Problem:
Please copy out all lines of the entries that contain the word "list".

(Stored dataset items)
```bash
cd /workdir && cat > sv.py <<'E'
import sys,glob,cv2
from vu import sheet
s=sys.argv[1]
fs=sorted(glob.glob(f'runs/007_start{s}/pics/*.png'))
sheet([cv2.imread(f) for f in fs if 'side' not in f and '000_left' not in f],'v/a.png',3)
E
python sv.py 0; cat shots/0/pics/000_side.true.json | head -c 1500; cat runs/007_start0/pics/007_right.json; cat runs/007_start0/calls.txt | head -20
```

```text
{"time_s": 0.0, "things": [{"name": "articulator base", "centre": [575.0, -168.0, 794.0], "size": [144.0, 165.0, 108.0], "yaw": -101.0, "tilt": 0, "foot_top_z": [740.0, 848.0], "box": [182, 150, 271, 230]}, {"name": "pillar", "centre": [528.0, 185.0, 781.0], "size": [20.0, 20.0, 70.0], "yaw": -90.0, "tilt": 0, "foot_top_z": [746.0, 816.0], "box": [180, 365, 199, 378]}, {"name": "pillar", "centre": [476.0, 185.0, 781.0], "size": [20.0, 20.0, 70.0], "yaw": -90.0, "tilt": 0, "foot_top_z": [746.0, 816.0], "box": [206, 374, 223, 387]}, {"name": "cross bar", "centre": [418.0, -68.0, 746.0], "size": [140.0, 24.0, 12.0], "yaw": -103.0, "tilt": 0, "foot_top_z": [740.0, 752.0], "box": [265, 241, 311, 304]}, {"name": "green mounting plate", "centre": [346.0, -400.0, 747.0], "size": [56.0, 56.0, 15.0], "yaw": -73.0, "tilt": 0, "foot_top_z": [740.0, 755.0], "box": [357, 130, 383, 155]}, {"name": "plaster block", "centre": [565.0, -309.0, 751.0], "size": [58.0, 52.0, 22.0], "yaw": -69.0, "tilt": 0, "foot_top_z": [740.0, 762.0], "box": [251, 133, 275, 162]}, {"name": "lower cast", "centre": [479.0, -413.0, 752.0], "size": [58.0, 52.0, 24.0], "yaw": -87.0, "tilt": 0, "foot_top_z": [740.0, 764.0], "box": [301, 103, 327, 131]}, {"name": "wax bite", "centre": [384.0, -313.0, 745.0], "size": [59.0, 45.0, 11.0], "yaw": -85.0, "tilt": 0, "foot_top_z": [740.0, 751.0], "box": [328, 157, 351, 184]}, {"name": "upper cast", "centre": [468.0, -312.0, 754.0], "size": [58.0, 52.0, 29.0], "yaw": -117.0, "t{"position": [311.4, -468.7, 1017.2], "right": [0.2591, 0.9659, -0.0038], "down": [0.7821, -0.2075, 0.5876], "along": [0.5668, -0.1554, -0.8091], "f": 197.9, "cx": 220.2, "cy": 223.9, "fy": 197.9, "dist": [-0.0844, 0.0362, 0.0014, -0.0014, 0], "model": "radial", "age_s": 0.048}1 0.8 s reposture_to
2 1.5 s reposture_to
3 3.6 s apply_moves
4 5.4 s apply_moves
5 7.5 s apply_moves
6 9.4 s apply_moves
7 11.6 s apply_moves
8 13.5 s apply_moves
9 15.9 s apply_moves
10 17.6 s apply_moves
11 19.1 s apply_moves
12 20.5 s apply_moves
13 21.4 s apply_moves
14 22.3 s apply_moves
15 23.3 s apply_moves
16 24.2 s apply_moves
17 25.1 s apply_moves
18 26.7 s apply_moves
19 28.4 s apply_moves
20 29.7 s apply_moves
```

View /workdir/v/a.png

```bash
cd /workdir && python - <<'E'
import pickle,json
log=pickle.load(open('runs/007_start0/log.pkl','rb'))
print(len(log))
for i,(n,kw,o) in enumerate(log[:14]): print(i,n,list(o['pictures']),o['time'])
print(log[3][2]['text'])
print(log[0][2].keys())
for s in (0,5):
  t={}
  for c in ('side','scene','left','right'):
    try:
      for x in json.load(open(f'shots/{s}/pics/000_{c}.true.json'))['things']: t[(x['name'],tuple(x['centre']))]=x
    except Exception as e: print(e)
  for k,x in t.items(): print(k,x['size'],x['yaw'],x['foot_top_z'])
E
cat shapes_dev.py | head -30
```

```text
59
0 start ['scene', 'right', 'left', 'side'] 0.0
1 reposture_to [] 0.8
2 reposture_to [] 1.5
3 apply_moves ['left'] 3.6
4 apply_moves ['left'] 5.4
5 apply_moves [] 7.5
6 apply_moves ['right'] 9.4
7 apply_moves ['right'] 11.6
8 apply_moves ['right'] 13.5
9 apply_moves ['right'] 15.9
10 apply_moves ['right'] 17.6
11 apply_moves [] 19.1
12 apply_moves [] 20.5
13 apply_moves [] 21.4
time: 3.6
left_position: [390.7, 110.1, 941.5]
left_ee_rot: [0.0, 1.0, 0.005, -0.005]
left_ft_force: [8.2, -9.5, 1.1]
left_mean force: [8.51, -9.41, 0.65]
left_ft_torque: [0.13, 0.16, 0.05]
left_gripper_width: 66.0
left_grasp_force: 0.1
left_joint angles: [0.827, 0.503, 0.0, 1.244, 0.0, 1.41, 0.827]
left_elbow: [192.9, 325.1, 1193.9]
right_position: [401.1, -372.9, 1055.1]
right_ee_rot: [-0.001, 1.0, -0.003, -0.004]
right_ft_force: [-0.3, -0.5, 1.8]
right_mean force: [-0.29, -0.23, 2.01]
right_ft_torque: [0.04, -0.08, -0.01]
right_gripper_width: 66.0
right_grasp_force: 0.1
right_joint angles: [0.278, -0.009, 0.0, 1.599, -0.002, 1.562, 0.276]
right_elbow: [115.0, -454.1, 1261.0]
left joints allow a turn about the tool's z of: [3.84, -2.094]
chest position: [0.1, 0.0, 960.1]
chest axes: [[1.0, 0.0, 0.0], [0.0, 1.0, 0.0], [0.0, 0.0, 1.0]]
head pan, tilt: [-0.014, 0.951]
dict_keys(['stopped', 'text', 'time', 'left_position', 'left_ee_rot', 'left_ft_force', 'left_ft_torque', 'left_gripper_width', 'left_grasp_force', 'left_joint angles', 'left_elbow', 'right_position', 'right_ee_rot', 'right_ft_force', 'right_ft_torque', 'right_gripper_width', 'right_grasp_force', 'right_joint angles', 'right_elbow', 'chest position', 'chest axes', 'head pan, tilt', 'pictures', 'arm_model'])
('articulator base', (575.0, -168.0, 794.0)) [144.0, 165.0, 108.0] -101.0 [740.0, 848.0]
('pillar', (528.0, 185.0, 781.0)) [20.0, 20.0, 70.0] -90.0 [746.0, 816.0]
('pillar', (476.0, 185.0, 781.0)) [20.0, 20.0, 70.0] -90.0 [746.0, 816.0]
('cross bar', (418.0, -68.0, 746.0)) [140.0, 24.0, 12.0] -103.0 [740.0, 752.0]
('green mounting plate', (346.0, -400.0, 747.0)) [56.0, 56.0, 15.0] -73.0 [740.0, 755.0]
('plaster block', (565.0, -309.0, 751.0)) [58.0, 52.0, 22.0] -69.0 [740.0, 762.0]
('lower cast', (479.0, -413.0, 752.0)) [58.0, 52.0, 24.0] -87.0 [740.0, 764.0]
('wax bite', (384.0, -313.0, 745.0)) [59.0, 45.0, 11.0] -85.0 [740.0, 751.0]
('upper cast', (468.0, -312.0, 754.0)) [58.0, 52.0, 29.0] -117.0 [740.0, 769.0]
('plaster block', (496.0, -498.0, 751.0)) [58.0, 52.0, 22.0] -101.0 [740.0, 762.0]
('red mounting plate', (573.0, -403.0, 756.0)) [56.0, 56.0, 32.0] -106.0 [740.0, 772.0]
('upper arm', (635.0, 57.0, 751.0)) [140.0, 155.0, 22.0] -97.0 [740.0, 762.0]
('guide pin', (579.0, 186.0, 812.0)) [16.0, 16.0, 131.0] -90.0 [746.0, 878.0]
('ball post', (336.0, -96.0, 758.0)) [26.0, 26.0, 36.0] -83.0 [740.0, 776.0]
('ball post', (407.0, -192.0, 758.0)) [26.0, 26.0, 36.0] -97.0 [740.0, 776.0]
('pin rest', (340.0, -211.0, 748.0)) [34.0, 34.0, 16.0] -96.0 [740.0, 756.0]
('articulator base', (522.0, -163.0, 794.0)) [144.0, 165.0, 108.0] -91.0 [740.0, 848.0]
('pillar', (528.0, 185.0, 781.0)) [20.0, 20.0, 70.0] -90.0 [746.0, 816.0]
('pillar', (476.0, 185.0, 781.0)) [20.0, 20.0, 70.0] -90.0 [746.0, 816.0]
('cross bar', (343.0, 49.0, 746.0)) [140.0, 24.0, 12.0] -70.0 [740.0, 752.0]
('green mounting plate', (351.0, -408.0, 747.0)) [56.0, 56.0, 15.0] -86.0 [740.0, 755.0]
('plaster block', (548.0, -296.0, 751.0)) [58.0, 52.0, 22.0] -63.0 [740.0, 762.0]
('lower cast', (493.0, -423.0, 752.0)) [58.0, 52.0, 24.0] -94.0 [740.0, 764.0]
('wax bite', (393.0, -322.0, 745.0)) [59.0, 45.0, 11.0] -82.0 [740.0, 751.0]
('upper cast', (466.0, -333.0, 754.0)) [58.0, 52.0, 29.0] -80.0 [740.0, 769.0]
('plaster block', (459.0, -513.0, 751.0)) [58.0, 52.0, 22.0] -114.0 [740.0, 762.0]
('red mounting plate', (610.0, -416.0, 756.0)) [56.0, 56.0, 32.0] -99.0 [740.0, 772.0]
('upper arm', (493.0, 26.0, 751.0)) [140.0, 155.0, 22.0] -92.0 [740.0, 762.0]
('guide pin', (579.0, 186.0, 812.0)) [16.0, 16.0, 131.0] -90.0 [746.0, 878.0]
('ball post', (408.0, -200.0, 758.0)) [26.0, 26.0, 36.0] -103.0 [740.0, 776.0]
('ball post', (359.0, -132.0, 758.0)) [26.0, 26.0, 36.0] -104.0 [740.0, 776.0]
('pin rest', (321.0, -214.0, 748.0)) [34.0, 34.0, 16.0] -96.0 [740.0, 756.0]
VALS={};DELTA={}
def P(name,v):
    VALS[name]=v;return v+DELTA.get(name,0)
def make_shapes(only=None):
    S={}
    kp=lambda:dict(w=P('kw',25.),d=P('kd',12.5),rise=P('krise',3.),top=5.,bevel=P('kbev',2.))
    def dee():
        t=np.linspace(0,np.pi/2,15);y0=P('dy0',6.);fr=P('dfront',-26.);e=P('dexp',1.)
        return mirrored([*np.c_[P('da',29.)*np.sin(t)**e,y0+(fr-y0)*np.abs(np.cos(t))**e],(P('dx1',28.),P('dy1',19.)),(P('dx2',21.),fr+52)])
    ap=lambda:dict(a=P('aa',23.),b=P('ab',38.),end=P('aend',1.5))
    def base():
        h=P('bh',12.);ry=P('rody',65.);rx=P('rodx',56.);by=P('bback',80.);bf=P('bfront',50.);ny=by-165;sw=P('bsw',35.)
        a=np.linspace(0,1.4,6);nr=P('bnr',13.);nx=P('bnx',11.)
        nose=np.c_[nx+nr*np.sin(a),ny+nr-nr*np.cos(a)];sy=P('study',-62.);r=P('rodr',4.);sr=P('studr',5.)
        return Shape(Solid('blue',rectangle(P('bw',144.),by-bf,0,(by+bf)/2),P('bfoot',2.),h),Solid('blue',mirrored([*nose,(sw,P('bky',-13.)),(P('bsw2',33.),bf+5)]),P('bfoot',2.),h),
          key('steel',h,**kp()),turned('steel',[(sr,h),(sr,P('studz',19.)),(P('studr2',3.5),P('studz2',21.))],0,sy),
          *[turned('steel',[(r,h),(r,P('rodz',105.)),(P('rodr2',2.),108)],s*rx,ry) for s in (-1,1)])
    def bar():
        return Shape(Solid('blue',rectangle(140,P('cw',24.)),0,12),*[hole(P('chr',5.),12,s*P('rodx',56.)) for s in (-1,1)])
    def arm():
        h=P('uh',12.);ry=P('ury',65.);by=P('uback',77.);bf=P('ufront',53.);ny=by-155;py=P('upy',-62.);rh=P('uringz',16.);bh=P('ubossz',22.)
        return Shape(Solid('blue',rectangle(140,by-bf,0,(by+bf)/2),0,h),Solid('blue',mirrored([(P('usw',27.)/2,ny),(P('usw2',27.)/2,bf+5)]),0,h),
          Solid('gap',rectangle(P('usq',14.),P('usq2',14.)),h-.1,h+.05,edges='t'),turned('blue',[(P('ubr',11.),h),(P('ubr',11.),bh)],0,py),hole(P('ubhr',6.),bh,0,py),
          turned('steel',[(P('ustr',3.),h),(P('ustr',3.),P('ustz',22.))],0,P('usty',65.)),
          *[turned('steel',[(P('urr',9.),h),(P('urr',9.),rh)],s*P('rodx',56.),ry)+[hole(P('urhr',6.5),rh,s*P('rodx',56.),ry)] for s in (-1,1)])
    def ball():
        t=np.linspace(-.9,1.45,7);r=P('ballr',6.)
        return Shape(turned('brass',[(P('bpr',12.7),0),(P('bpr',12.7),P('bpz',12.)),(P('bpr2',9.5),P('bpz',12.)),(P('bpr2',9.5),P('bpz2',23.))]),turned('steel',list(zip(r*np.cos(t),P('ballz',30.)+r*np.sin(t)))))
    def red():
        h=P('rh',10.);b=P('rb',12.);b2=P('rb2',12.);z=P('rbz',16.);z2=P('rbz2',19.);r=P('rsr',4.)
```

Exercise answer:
for i,(n,kw,o) in enumerate(log[:14]): print(i,n,list(o['pictures']),o['time'])
        return Shape(turned('brass',[(P('bpr',12.7),0),(P('bpr',12.7),P('bpz',12.)),(P('bpr2',9.5),P('bpz',12.)),(P('bpr2',9.5),P('bpz2',23.))]),turned('steel',list(zip(r*np.cos(t),P('ballz',30.)+r*np.sin(t)))))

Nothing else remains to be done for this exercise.